А другое – от Берковского:
…Обнаруживается сквозной подземный ход от зверств страшной древности до времен самоновейших; прекрасны последние страницы, последняя алма-атинская ночь. Эти страницы – поэзия в характере «Страшной мести».
Домбровский удивился такому совпадению; непохоже, что, работая над романом, он думал о «Страшной мести». Но ведь и правда, сочетание солнечного, радостного фона с подступающим с нижних этажей времени, ползущим со всех сторон ужасом, почти планетарное чувство тектонического слома, нравственной катастрофы, фантастика, вырастающая из истории, и история, уходящая в фантастику, – не это ли скрытый, гоголевский сюжет «Хранителя…»? Наверное, именно об этом вспомнил Домбровский, поставив эпиграфом к третьей – самой страшной – части «Факультета…» эпиграф из «Страшной мести».

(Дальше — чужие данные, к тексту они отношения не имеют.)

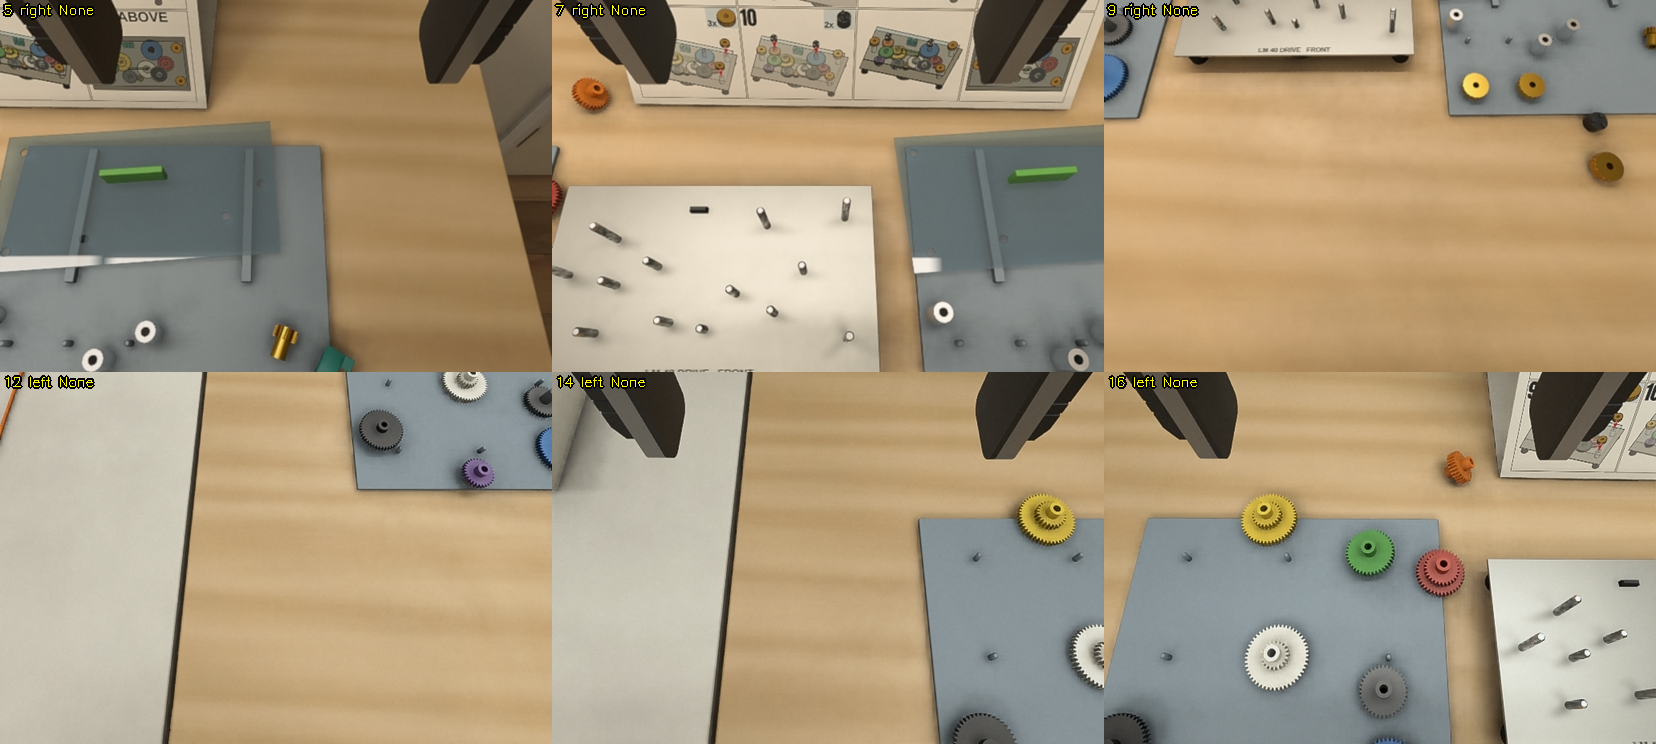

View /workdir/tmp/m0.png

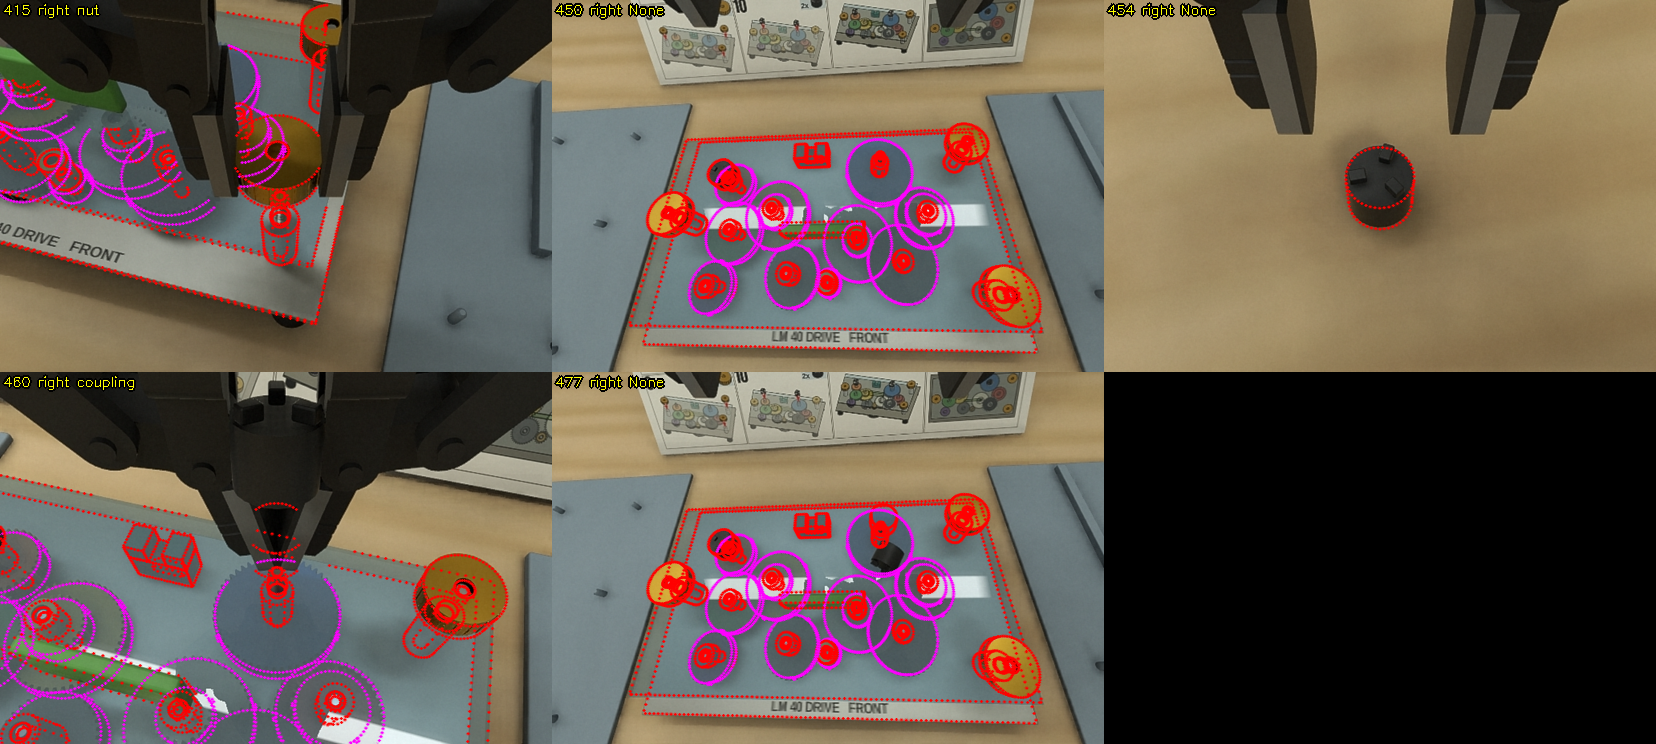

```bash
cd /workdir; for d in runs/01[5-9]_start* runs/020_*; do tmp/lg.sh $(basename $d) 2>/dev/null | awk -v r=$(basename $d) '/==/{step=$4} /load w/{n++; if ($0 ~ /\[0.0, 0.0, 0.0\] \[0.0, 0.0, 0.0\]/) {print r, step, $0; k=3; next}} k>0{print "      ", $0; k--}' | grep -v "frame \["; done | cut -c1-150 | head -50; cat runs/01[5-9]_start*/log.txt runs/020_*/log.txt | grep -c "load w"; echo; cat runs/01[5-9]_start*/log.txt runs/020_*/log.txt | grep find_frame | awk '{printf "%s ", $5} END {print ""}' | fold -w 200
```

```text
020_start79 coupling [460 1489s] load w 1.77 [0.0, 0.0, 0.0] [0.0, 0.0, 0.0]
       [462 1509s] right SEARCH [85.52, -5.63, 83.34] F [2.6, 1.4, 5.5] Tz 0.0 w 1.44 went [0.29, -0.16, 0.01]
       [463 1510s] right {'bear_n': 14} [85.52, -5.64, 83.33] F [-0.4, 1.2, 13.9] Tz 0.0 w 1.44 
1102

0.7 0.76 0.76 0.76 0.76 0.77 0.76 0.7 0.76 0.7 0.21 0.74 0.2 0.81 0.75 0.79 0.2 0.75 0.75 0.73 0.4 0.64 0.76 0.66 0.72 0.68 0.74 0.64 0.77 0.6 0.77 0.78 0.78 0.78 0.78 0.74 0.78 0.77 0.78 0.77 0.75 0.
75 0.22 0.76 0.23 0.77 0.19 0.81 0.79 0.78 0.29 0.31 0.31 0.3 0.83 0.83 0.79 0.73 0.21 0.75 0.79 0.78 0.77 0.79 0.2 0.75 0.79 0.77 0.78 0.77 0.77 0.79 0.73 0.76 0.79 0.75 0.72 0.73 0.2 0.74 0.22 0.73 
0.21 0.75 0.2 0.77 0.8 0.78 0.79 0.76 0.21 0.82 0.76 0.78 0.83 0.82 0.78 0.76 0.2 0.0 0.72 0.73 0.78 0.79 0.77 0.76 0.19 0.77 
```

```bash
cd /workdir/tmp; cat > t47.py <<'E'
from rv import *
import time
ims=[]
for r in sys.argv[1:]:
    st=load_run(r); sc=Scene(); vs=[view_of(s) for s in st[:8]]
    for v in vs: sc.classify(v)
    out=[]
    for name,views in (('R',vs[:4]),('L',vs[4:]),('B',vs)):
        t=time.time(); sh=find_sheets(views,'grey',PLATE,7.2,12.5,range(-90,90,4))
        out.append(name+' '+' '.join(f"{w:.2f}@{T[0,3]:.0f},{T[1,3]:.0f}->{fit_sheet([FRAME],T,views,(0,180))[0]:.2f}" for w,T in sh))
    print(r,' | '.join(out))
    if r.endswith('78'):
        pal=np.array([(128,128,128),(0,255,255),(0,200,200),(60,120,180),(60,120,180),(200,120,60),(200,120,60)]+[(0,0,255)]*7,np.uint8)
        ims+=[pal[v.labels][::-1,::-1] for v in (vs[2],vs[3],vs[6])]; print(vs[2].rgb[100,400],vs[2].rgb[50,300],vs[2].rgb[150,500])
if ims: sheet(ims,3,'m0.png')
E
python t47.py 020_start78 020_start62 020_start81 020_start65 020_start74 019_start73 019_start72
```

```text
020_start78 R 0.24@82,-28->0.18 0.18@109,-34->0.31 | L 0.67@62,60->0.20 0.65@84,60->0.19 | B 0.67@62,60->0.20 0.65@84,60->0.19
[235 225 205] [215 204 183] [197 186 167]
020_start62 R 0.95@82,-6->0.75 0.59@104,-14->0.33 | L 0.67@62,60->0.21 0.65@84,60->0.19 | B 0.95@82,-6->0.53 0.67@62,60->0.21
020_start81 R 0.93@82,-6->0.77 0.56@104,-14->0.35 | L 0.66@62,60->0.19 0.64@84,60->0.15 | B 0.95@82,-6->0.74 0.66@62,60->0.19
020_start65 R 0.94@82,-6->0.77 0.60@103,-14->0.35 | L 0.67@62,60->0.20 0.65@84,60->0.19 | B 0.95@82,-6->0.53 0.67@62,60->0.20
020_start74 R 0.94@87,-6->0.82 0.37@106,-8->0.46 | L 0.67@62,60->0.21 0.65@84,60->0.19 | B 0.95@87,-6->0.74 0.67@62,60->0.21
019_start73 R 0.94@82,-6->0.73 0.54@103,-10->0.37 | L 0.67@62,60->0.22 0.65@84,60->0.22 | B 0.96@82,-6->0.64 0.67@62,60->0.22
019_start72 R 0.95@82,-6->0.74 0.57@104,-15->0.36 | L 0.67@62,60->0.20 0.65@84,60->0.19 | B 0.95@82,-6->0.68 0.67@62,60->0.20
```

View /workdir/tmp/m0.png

Но на этом гоголевский след в двух последних романах Домбровского не кончается. Шаламов, прочтя «Хранителя…», писал Домбровскому:
Отлична словесная ткань. <…> Несколько сложна, но, вероятно, это входило в замысел.<…> Я вообще-то сторонник прозы простой, очищенной до предела, где только деталь, символ, подробность должны высветить со всей неожиданностью замысел, но хорошая проза бывает и непростая.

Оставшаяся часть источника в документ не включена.